MACD News Blog

Galaxy Gals from Glen Lake Named State Champs Michigan Envirothon

Friday, May 15, 2015

Glen Lake High School Team Named State Champions, Michigan Envirothon

Seniors Bryanne Palmer, Jane Lively, McKenna Turrill, Skylar Gleason and freshman Caleb Gleason from Glen Lake High School were named Michigan Envirothon State Champions Friday May 8th, 2015 at Ft. Custer training base in Augusta, MI.  In addition to bragging rights, and representing Michigan at the North American Envirothon this summer, each member of the team member received a scholarship to MSU and other awards and prizes. Finishing second and third for overall score were Sandy Loam from Roseville High School and Track Pack from Branch Area Career Center respectively.

The state champs will represent Michigan this summer at the North American Envirothon Competition, where they will battle it out against other top teams from the U.S and Canada in Springfield, Missouri. Caleb and the Galaxy Gals, as they named themselves, finished first among teams from across the state after putting their knowledge and skills of natural resource science, public speaking and civic engagement to the test.   

The 21st annual Michigan Envirothon State Competition hosted remarkable students from around the state.   Twenty four teams qualified and received invitations to the state competition held May 6th – 8th at Ft. Custer training center in Augusta, Michigan. Teams qualified through regional contests held around the state throughout the month of March.

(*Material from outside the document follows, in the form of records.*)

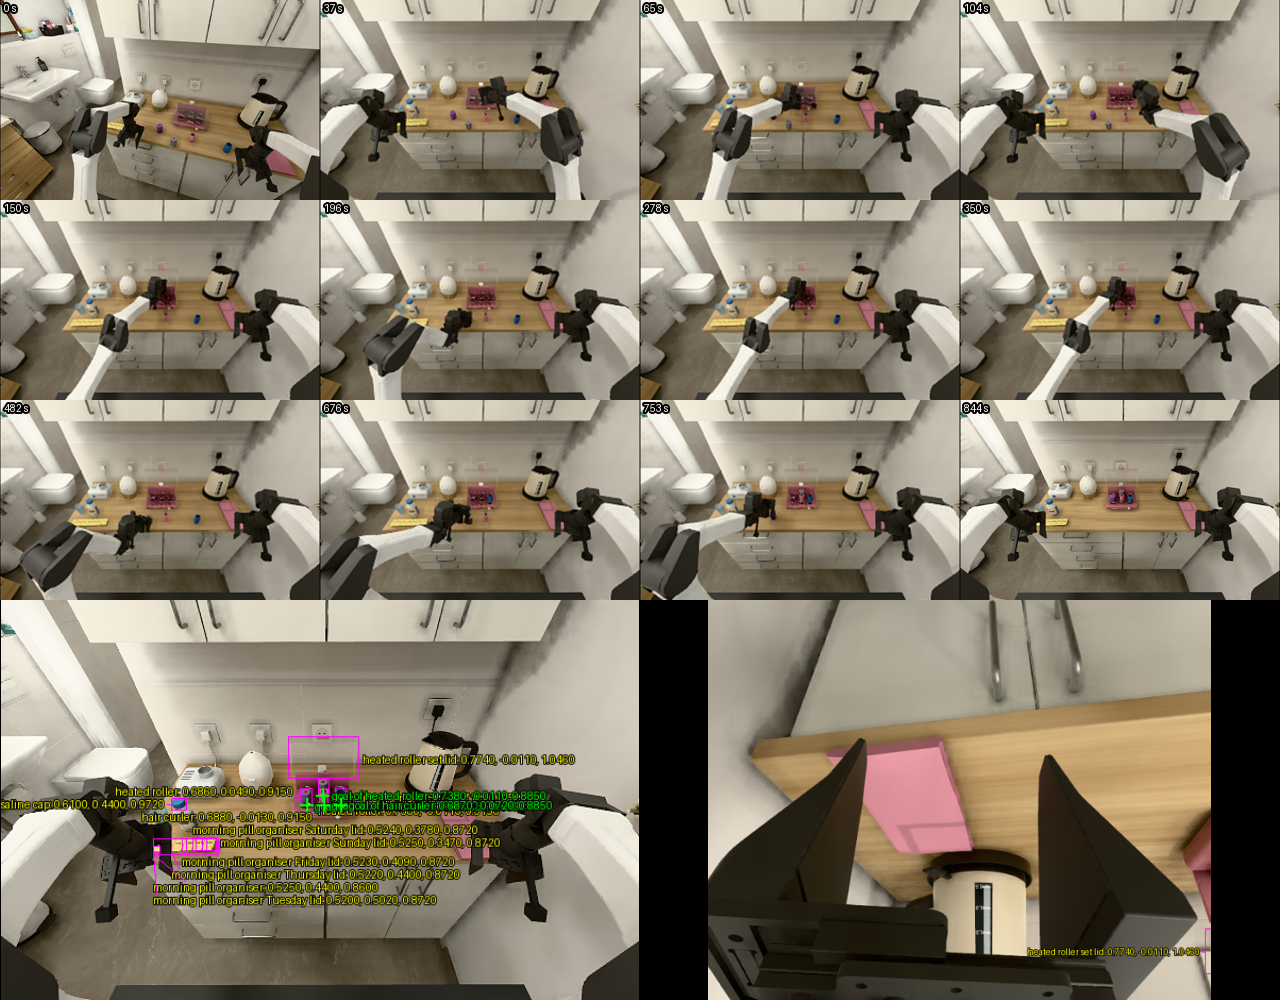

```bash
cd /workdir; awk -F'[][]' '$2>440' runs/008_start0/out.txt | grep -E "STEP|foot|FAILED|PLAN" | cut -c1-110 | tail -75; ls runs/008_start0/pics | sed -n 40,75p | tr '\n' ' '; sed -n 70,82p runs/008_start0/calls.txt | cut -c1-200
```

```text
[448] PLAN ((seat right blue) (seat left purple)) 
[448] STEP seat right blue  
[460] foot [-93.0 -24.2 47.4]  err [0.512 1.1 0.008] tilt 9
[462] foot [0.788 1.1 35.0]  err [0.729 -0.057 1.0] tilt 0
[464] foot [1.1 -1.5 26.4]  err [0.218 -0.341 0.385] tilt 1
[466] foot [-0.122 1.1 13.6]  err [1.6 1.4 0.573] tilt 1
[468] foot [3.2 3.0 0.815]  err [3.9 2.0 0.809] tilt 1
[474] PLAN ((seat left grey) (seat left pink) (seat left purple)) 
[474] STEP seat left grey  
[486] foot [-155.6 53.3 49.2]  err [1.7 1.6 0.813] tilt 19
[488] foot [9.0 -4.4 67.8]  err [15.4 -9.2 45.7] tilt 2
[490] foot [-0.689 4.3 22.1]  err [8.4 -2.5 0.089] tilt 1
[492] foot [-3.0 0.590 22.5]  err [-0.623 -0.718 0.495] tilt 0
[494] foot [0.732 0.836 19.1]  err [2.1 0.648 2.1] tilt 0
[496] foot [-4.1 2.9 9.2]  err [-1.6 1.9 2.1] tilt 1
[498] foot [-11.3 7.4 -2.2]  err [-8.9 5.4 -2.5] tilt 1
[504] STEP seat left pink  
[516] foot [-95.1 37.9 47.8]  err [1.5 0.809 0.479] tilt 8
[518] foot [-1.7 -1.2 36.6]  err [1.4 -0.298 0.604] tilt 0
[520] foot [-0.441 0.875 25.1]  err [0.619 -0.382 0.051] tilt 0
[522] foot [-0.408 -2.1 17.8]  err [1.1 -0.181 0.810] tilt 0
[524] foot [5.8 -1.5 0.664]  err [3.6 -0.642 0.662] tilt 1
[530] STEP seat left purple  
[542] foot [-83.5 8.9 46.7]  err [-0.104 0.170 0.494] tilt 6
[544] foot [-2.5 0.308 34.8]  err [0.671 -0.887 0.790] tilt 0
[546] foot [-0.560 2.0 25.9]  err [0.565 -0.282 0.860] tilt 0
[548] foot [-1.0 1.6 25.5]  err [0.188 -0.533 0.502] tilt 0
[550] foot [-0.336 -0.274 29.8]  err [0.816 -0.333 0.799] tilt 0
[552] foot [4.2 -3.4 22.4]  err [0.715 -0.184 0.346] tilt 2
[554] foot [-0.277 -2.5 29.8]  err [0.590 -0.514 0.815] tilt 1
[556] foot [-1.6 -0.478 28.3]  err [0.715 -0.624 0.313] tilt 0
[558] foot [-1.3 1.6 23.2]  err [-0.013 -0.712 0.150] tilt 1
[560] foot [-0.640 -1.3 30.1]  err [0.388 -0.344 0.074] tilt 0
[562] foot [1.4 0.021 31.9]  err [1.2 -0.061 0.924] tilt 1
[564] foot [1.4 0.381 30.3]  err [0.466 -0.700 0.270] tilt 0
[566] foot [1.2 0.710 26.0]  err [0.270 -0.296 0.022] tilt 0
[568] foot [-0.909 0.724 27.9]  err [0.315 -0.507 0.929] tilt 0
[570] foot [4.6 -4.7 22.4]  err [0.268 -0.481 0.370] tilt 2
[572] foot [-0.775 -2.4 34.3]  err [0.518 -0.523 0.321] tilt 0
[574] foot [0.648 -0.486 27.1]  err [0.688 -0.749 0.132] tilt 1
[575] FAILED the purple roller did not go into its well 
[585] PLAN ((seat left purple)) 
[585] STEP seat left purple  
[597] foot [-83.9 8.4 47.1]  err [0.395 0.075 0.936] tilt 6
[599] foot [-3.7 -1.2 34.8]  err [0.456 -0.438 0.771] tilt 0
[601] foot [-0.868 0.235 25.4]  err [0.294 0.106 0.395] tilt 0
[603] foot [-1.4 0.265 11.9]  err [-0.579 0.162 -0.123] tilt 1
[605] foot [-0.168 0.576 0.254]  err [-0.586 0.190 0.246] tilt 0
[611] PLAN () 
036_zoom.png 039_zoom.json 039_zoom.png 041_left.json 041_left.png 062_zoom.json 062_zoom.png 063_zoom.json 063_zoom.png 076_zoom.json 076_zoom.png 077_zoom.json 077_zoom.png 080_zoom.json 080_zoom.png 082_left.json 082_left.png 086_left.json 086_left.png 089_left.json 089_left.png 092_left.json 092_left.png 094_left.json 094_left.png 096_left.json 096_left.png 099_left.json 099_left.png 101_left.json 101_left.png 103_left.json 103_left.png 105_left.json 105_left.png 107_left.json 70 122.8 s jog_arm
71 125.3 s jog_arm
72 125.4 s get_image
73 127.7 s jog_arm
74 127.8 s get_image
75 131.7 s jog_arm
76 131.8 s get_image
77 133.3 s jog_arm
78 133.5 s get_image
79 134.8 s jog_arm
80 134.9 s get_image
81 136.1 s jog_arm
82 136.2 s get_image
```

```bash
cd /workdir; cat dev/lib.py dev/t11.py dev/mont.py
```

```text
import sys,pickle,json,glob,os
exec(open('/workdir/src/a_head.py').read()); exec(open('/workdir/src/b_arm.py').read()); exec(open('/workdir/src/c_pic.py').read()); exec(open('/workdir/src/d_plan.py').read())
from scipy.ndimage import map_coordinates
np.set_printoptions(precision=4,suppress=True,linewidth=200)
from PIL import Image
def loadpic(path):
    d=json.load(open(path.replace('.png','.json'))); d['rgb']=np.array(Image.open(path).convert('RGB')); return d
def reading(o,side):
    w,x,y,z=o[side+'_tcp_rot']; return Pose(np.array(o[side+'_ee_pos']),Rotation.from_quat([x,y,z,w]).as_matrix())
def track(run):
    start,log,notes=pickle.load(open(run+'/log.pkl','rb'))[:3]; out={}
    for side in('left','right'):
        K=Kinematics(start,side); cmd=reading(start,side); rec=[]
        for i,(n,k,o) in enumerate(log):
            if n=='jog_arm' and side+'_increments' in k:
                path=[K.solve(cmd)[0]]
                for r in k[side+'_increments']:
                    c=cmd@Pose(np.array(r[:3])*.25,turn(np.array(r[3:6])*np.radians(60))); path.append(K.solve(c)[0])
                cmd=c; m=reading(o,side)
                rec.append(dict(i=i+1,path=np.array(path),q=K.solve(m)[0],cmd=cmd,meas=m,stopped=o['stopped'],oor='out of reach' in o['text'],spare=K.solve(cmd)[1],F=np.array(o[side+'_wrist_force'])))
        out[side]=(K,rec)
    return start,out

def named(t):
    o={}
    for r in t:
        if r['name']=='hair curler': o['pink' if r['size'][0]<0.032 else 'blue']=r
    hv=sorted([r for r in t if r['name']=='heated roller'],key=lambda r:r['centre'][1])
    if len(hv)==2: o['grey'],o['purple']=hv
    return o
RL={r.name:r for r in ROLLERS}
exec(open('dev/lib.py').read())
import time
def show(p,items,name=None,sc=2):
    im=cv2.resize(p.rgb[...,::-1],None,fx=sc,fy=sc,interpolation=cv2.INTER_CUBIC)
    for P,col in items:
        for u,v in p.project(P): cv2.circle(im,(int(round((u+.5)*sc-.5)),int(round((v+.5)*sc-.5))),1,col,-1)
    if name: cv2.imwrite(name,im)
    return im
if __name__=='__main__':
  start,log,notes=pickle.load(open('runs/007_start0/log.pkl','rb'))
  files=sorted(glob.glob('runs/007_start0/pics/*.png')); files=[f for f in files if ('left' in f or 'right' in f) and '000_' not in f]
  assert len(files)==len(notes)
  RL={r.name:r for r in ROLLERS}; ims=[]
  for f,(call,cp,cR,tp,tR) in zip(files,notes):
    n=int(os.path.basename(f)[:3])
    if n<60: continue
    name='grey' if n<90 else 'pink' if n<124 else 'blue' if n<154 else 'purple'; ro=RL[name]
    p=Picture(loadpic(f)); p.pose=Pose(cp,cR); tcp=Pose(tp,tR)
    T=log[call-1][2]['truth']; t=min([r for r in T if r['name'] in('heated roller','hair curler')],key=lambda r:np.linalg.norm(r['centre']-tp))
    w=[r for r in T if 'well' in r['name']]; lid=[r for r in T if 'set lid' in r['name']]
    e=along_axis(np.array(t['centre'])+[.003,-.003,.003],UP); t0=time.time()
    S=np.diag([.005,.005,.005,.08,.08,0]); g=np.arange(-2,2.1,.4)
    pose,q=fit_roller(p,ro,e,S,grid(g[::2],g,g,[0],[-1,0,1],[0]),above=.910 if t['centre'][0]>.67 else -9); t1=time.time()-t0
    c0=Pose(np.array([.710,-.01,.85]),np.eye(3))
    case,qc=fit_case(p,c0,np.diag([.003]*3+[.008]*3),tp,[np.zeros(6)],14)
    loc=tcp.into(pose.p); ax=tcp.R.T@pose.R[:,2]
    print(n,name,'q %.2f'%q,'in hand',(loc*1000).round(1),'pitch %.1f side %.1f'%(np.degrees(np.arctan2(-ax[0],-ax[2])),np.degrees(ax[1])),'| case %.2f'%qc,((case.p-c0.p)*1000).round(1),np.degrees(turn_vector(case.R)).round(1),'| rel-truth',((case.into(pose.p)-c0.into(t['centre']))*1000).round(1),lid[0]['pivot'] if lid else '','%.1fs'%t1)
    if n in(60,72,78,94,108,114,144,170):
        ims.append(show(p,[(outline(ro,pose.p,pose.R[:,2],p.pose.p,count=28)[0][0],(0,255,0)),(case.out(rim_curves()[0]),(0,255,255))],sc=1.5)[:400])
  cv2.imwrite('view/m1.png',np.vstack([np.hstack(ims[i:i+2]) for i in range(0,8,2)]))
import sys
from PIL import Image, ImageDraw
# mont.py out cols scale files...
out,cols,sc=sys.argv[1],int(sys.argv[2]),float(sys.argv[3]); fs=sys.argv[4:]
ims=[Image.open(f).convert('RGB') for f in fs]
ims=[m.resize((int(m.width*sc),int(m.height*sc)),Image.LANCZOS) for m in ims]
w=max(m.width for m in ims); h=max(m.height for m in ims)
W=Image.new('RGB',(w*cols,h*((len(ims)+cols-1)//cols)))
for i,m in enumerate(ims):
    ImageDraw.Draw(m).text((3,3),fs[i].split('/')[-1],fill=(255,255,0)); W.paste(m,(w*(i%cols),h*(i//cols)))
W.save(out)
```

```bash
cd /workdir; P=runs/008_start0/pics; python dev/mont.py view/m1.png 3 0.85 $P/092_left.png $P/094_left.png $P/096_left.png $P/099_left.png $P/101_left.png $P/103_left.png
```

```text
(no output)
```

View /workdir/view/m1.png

During the State Competition, teams utilized “eco-stations” for hands-on testing in the areas of forestry, urban forestry, soils, aquatic ecology, wildlife, energy, and agriculture. This year’s eco-stations featured a prairie, with active and ongoing prairie vole studies, a fen, forest habitats, and a pasture dairy and automated LEED certified milking facility.

Teams also identified and remedied a natural resource concern in their communities as part of the challenge to be named state champ. A panel of judges evaluated oral and written presentations given by each team and detailing their community outreach project. As always, all of the teams implemented impressive community action and outreach projects.  Caleb and the Galaxy Gals revived a community garden in the small town of Empire, Michigan and encouraged the consumption of local food for their community outreach project. 

Michigan Envirothon is a high school environmental education and community action program administered by the Michigan Association of Conservation Districts, a 501(C)3 non profit organization.  High school students from anywhere in Michigan are eligible to compete. For more information about Michigan Envirothon go to or contact Angela Sandusky, Michigan Envirothon coordinator at or (517)930-7449.

Fort Custer Training Center Hosts 2015 Michigan Envirothon State Competition

Friday, May 01, 2015

High school students from across the state will converge on the Fort Custer Training Center in Augusta on May 6 to compete in the 2015 Michigan Envirothon State Competition.

EAST LANSING - May 1st - Twenty four teams of high school students from across the state will be competing during the three-day Michigan Envirothon State Competition at the Fort Custer Training Center in Augusta.  The competition runs from May 6 to 8.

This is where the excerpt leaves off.